Il était aussi plus logique, à l’heure où l’on proclamait la séparation de l’Eglise et de l’Etat, de ne pas laisser à l’Etat la responsabilité de liquider la fortune de l’Eglise.
Ce seront donc les membres de l’administration de l’établissement public du culte qui feront librement la dévolution, et cela dans tous les cas. Ils joueront en quelque sorte le rôle d’un liquidateur à l’heure de la distribution des deniers aux créanciers vérifiés.
Les biens grevés d’une affectation charitable ou étrangère à l’exercice du culte seront attribués aux services publics ou d’utilité publique. Ici, cependant, l’attribution ne sera pas libre absolument. Il s’agit, en effet, de biens appartenant, en droit naturel, non à la collectivité religieuse mais aux pauvres ou, pour les biens scolaires, aux écoliers. Il était juridique, il était prudent, de soumettre à l’approbation du préfet, tuteur légal des établissements publics ou d’utilité publique, appelés à recevoir ces nouvelles ressources, l’affectation qui en était faite.
A défaut d’une telle disposition, l’établissement public du culte aurait pu détourner tout ou partie de ces biens de leur destination normale.
Mais pour qu’en sens contraire, le préfet n’exerce pas abusivement les pouvoirs qui lui sont ainsi conférés, l’article 5 stipule qu’en cas de non approbation il sera statué par décret en Conseil d’Etat.
Quant aux biens qui ont une destination strictement religieuse, l’établissement public du culte les transmet toujours, et librement, à l’association cultuelle de son choix. Si une contestation s’élève au sujet de la dévolution ainsi faite, le tribunal civil décide, saisi par le ministère public ou tout intéressé.
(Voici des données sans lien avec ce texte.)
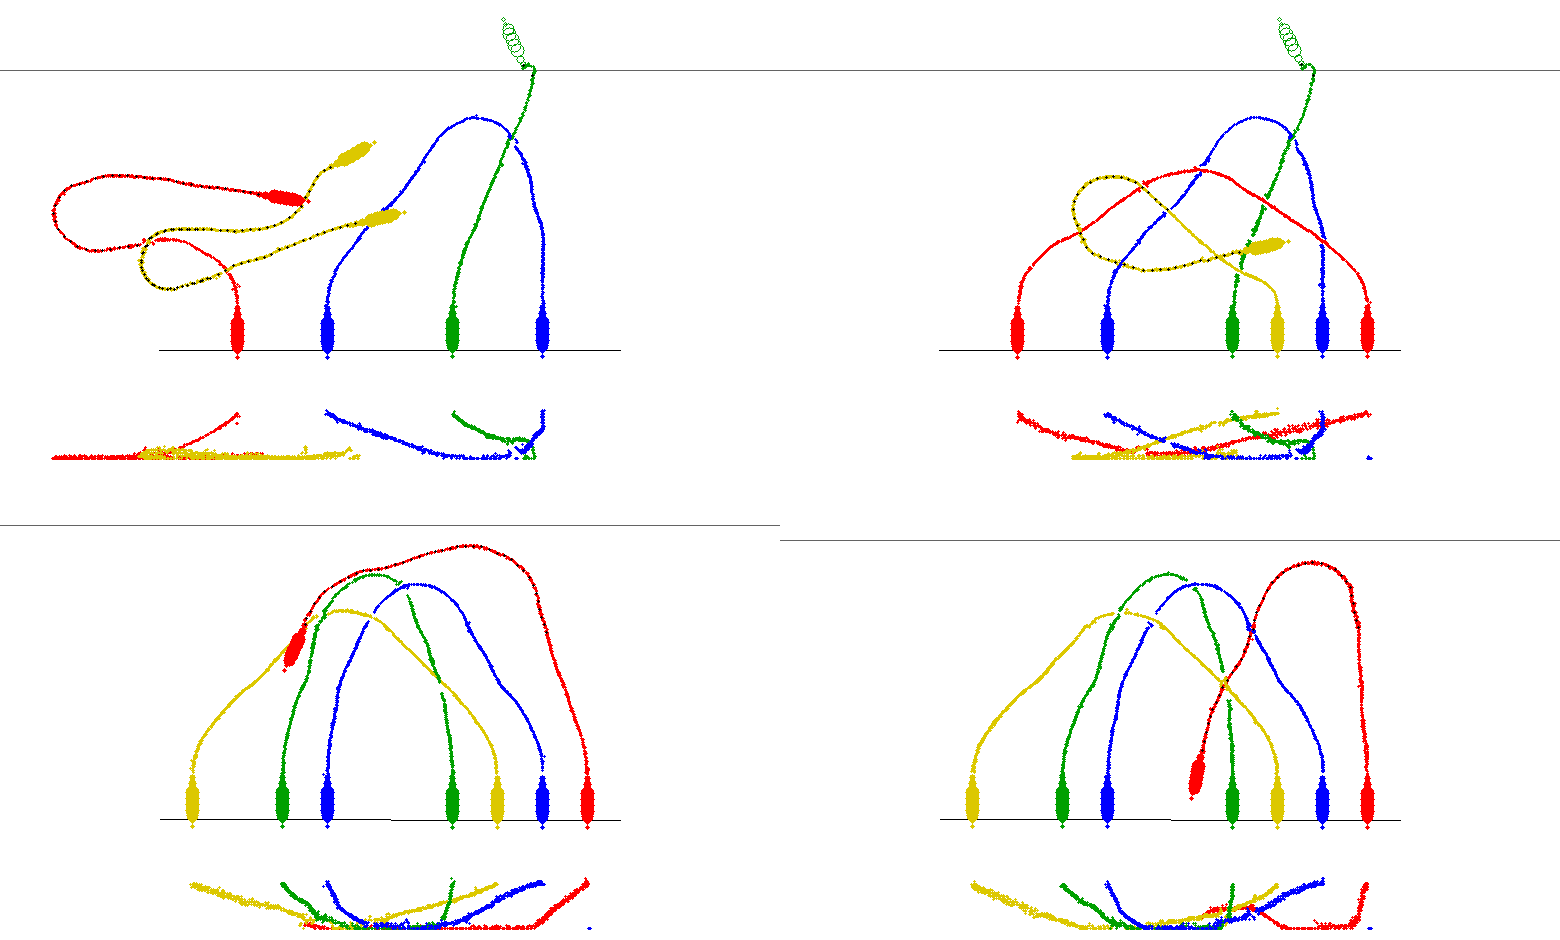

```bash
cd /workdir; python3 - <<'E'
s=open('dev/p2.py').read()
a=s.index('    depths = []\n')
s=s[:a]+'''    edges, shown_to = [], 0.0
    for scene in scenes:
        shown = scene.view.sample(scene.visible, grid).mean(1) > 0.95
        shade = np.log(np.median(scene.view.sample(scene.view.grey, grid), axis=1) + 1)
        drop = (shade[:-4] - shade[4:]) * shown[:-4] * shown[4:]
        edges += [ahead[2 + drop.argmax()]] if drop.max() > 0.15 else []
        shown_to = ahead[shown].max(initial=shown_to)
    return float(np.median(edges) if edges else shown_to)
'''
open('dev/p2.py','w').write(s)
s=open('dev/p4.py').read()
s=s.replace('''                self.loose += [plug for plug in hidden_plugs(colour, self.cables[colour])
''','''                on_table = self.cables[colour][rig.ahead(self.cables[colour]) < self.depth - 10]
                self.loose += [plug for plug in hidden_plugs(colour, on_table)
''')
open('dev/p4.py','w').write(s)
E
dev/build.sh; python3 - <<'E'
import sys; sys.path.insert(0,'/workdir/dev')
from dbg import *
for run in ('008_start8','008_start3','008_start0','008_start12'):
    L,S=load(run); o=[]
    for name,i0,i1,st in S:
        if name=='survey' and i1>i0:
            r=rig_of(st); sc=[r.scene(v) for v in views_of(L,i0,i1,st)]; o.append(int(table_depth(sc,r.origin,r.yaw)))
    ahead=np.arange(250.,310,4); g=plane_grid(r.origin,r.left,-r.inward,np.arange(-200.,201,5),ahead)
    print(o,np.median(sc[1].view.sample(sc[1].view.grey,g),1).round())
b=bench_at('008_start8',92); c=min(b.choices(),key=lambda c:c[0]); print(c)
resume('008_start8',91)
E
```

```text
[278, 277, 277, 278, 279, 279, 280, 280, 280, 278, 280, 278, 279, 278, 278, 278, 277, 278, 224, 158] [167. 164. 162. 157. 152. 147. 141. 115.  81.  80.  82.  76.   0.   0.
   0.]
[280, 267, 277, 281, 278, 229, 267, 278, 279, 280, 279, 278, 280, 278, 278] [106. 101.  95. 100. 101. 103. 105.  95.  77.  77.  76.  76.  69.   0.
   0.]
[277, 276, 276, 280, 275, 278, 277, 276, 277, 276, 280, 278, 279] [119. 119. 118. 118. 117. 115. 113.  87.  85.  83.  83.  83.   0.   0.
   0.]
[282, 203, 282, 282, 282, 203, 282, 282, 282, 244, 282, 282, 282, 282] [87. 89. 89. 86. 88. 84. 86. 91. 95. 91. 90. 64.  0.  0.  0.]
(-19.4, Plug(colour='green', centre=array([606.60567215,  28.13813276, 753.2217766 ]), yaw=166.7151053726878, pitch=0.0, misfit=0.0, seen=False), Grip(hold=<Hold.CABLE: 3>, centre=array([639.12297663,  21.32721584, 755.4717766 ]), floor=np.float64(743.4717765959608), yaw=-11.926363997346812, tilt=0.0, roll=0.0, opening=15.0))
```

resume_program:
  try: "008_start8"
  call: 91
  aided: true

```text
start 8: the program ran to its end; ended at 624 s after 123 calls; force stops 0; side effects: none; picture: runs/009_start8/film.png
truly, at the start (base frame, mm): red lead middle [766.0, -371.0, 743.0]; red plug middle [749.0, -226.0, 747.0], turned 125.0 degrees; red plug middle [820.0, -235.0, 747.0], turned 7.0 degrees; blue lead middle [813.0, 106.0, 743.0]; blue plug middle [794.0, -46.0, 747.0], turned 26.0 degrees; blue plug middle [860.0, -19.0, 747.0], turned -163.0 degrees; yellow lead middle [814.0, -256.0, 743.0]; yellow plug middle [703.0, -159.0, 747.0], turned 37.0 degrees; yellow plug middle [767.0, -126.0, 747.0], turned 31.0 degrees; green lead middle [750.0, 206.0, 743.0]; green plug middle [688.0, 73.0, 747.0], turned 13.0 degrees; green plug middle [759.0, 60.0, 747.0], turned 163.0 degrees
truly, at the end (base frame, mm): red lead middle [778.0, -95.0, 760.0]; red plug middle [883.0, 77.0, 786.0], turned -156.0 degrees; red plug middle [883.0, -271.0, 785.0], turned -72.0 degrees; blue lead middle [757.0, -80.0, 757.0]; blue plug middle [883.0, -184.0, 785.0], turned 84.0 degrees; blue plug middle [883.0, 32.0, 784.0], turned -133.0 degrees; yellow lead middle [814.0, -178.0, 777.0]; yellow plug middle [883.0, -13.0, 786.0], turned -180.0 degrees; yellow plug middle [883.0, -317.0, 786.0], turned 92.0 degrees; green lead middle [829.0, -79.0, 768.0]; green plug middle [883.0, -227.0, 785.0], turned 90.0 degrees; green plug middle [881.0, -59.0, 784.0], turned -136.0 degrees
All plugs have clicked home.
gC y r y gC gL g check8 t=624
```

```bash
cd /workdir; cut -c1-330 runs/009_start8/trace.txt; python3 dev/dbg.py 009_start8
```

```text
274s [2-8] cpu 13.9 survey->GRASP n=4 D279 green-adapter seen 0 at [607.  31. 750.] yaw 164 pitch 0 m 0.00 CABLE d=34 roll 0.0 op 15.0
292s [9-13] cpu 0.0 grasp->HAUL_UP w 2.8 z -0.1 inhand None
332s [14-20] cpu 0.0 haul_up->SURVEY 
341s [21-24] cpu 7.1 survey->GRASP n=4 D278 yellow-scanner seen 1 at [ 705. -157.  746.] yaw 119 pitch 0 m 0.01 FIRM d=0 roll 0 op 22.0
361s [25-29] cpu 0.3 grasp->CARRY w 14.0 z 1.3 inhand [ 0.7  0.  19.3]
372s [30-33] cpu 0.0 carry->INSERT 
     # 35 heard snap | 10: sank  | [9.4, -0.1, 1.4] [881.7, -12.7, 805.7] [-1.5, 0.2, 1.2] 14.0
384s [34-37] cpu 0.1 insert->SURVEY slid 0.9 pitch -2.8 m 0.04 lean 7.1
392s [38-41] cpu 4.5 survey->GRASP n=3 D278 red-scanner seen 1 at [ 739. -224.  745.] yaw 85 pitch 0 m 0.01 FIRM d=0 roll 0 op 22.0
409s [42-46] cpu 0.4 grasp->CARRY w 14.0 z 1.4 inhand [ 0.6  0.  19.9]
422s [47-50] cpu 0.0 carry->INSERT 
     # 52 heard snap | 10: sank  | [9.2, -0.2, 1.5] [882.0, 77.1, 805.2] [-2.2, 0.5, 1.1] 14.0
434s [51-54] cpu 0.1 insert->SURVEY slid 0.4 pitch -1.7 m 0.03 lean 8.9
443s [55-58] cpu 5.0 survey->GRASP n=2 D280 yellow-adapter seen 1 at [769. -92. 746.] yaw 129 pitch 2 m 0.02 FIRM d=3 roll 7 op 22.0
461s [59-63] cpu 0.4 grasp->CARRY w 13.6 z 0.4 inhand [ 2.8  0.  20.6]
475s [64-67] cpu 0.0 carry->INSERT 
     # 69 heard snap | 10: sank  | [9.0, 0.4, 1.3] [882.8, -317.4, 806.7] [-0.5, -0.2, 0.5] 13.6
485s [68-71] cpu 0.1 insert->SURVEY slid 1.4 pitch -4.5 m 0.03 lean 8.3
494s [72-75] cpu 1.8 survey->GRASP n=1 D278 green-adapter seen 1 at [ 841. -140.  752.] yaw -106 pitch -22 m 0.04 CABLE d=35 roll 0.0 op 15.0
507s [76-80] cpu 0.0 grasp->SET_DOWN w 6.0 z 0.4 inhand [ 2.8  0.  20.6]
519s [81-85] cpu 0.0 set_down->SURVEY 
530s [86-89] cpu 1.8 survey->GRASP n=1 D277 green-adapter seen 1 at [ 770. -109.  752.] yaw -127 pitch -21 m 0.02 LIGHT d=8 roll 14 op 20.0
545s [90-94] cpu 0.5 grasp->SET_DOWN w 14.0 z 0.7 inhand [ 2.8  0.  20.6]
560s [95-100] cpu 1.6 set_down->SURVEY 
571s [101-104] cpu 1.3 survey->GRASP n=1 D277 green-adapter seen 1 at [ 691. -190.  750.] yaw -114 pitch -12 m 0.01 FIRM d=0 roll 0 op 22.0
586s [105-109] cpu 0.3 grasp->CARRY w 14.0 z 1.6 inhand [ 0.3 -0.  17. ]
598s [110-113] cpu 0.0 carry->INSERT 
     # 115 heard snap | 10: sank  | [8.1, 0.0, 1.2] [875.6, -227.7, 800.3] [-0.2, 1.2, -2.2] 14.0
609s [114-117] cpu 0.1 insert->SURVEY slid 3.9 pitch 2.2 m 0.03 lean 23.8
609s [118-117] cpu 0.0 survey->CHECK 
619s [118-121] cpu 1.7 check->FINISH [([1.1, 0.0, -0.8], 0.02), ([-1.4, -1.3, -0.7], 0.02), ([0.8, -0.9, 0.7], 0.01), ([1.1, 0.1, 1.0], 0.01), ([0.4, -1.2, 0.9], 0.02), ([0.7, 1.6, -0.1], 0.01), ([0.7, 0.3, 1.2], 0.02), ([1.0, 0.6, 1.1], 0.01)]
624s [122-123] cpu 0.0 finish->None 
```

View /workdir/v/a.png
Le tribunal civil n’est pas dans ce cas seulement arbitre, il est juge au sens complet du mot. C’est-à-dire qu’il statue suivant la procédure du droit commun. C’est une nouvelle compétence qui lui est attribuée par le projet de loi. Les parties intéressées pourront faire appel du jugement d’après les règles du Code de procédure et se pourvoir en cassation. Mais ici une observation est nécessaire.
Le tribunal civil s’inspirera pour sa décision de trois motifs principaux. Deux de droit: Les associations sont-elles légalement formées dans les termes de la loi de 1901 et de la loi de séparation de l’Eglise et de l’Etat? La dévolution des biens a-t-elle été faite régulièrement et dans les délais prescrits?
L’autre de fait: Ces associations sont-elles sérieuses? Quelle est celle, ou quelles sont celles qui continuent à représenter les fidèles et peuvent légitimement revendiquer au nom de leur collectivité? Il n’est pas douteux que, pour ce troisième point, le nombre des membres qui composent l’association et leur personnalité elle-même fourniront des présomptions précieuses.
Devant la Cour de cassation la preuve du fait n’étant point admise, les pourvois ne pourront se former que pour composition illégale des associations auxquelles les tribunaux civils auraient donné gain de cause: pour défaut de motif ou pour violation des règles essentielles à la validité des décisions judiciaires.